5. Returning for Future Purchases 

A few months later, this same manager is looking for data architecture solutions that will provide security and big data management. They remember their experience with the data management company and start their search on that particular website. When they see they offer software for their needs, they spend less time in the consideration stage and move quickly into purchasing. They also begin recommending the company to other people in the industry when they’re looking for similar products.

The Importance of Improving the Customer Journey 

Spending time and resources focusing on the customer journey may seem like a luxury, but the benefits it can have for your organization are a necessity in today’s business environment. Here are some statistics about the importance of focusing on the customer journey:

  • 87% of companies use their understanding of the customer journey as a decision-making tool
  • 89% of companies can identify gaps in their service by looking at the customer journey
  • 91% of companies say an improved customer journey led to increased sales

Overall, this shows that companies that focus on customer journeys can benefit in revenue and profitability. Optimizing the customer journey also helps decision-makers at the company to stay focused on customers. It also helps improve the customer experience and your brand. A well-optimized customer journey makes the purchasing process easier and more enjoyable for the customers, which improves their experience. 

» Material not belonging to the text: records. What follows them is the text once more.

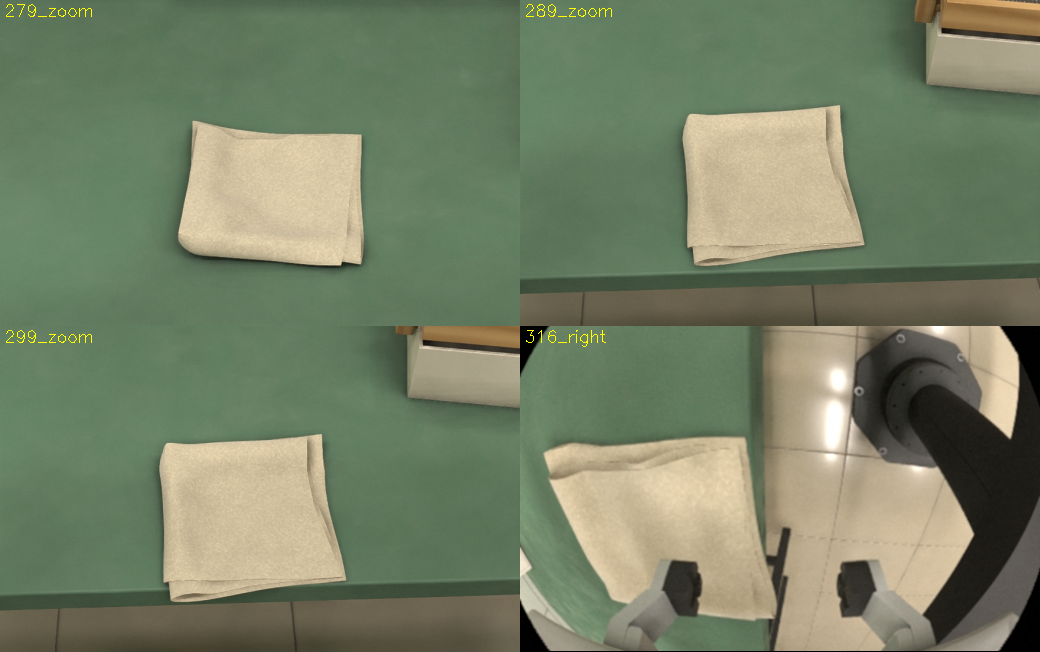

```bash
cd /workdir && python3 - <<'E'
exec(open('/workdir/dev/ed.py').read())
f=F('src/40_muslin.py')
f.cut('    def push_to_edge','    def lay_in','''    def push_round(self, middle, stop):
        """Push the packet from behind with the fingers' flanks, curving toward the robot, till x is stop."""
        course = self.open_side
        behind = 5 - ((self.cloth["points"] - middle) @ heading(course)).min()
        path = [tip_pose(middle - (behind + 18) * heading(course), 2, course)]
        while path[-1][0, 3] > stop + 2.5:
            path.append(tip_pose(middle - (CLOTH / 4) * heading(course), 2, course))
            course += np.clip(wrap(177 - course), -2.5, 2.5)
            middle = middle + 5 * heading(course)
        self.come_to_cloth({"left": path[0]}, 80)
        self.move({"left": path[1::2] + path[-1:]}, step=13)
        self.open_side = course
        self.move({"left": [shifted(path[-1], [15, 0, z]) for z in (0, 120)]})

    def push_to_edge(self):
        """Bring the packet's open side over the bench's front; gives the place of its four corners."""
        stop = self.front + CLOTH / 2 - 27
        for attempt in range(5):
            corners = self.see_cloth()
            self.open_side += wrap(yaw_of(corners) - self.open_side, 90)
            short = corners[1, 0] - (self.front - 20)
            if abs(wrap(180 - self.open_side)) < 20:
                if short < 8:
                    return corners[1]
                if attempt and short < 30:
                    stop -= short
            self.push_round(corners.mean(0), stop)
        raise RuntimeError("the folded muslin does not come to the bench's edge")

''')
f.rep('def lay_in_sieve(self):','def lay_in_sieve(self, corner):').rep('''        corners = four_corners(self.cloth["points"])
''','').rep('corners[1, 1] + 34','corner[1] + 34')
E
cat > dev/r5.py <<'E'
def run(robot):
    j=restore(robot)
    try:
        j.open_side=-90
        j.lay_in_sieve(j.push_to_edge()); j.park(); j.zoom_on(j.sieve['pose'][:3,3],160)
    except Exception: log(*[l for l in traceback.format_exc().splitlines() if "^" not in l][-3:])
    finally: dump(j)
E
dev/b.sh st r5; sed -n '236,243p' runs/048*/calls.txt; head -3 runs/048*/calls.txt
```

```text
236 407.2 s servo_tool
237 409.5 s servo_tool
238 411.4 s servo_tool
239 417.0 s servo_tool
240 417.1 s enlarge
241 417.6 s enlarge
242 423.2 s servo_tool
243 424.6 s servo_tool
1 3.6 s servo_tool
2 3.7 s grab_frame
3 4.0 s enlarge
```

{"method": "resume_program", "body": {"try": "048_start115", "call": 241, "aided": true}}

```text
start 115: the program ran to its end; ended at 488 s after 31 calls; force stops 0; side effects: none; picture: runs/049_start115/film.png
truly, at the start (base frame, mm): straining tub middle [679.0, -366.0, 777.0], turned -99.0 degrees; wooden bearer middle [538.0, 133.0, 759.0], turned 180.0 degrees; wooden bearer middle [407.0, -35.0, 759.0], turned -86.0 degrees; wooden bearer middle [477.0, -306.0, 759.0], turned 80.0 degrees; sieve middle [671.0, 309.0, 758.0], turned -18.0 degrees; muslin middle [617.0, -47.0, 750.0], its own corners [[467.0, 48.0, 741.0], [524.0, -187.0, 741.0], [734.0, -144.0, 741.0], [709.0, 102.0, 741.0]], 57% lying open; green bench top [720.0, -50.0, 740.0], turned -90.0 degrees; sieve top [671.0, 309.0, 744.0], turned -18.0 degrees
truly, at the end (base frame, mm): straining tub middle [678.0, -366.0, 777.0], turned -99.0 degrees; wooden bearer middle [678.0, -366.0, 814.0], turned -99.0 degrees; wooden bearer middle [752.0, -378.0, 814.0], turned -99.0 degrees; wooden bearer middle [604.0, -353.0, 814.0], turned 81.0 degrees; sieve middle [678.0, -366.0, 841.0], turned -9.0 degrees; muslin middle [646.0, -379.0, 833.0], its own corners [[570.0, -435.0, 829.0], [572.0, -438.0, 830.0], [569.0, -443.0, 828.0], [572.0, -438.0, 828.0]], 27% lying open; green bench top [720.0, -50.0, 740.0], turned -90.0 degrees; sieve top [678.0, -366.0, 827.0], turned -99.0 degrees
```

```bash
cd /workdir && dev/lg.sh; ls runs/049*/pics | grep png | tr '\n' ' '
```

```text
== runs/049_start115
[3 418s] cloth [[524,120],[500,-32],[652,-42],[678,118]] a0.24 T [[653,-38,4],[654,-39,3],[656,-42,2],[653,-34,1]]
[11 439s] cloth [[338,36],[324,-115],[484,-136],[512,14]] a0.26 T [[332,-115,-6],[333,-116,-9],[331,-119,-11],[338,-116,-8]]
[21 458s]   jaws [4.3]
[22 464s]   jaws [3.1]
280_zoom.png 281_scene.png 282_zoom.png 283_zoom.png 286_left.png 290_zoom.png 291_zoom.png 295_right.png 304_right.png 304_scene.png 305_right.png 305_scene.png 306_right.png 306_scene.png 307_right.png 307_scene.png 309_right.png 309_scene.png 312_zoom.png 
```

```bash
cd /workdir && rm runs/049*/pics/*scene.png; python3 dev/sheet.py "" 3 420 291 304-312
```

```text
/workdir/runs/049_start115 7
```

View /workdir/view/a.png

Customer Journey Management Best Practices

Successful customer journey management requires every interaction a customer has with your brand to be satisfying while also aligning with business goals. To have an effective customer journey management strategy, you will need to consider these best practices:

1. Map the Customer Journey

Customer journey mapping is a great way to visualize every expected touchpoint a customer will have with your brand. A customer journey map can help you understand the flow of the customer experience. 

2. Segment Your Customers

Not every consumer will have the same customer journey, nor will they want to. By segmenting your customers based on demographics, behaviors, preferences, and buying habits, you can create tailored versions of the customer journey to meet the specific needs of these different customers. 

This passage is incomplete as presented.